Carl-Viggo Hølmebakk has designed an addition to and rehabilitation of an old “Nordlandshus” (traditional northern Norwegian house). With a heated floor area of 25m² (269ft²), the Summer House Gravråk, completed in 2015, is situated on a remote site in the coastal island area of Lofoten, Norway. The artwork is by the Swedish artist Jan Håfstrøm.
The original idea was to encapsulate the old and worn-down timber core within a new climatic shell, leaving the old house standing freely and structurally unstressed inside, with the traditional timber constructions exposed. The added construction followed its own grid module, which – apart from a number of technical advantages – gave an interesting “syncopation” of window openings between the old and new structures.

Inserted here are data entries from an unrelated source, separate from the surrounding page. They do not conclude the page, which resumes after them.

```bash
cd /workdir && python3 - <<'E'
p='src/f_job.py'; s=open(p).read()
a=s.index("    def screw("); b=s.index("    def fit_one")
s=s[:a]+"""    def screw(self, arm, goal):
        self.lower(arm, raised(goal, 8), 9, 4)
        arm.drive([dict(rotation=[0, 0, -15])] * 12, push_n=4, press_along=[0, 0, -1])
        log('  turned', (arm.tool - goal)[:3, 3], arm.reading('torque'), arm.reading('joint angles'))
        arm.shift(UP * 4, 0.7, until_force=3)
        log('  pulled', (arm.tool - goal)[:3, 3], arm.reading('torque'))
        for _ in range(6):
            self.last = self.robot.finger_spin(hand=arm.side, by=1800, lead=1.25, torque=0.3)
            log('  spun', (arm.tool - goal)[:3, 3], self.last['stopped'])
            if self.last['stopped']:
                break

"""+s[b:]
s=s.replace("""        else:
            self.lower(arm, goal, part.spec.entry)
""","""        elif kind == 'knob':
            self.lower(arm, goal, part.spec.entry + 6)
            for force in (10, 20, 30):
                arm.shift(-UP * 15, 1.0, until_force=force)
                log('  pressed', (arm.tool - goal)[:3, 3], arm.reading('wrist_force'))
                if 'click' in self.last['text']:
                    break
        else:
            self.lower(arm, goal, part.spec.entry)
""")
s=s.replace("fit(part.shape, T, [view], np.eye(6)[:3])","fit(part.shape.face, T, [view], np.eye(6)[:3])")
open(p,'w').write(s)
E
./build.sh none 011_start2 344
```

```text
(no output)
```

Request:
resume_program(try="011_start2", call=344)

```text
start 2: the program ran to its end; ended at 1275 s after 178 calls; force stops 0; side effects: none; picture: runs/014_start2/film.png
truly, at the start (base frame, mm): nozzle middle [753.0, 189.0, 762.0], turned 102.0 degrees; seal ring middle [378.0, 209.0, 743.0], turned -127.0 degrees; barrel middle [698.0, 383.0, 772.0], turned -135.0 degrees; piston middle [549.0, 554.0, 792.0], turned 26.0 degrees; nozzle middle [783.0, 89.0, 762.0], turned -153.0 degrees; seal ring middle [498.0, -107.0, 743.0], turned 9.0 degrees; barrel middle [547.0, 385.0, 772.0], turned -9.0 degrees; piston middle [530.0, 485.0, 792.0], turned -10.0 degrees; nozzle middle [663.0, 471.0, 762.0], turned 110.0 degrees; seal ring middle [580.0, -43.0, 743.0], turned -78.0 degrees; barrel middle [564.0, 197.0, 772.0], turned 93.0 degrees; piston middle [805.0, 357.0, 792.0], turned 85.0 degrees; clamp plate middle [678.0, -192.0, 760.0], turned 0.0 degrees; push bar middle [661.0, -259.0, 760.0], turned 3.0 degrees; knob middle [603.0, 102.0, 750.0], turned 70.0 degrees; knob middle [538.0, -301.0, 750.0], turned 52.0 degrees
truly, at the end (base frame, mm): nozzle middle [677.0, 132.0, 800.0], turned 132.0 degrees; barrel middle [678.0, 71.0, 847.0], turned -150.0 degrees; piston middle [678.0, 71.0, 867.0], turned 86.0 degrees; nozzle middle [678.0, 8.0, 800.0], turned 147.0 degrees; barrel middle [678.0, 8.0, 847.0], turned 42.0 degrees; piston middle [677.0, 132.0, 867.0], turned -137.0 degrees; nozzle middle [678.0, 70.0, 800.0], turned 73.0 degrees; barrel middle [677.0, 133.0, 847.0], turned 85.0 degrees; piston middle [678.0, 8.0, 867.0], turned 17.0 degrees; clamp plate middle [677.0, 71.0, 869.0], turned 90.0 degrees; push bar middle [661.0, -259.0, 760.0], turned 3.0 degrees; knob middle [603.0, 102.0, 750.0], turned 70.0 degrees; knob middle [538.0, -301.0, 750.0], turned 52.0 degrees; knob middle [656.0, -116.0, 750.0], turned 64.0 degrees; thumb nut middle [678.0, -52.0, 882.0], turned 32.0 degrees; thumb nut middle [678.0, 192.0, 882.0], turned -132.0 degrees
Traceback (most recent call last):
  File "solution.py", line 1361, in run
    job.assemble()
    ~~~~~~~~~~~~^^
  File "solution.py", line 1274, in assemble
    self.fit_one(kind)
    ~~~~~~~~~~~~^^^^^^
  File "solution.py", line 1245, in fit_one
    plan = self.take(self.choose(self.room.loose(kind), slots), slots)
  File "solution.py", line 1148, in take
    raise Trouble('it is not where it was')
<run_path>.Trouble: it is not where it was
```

However, in the project that was built, a more conventional renovation approach was chosen for the existing house. This reduced our architectural contribution to apply to the addition towards the west, and a small annex. The addition is a pure extension of the existing building, and re-uses the geometrical principle with asymmetrical dormer windows to let in light and give a view from the loft. The primary construction for the extension is prefabricated pine glulam. The interior is clad in birch plywood, while the exterior is clad in untreated spruce, which has grayed after two years of exposure to sunlight and rain. The roof is clad in standing seam zinc roofing, and the windows have two-fold frames with aluminum in the exterior and wood in the interior.
The climate in the area really is quite extreme, especially with wind conditions in mind. While the old house is guy-wired to the ground, the extension is wind-anchored to the encapsulating concrete slab that acts as a stabilizing counterweight.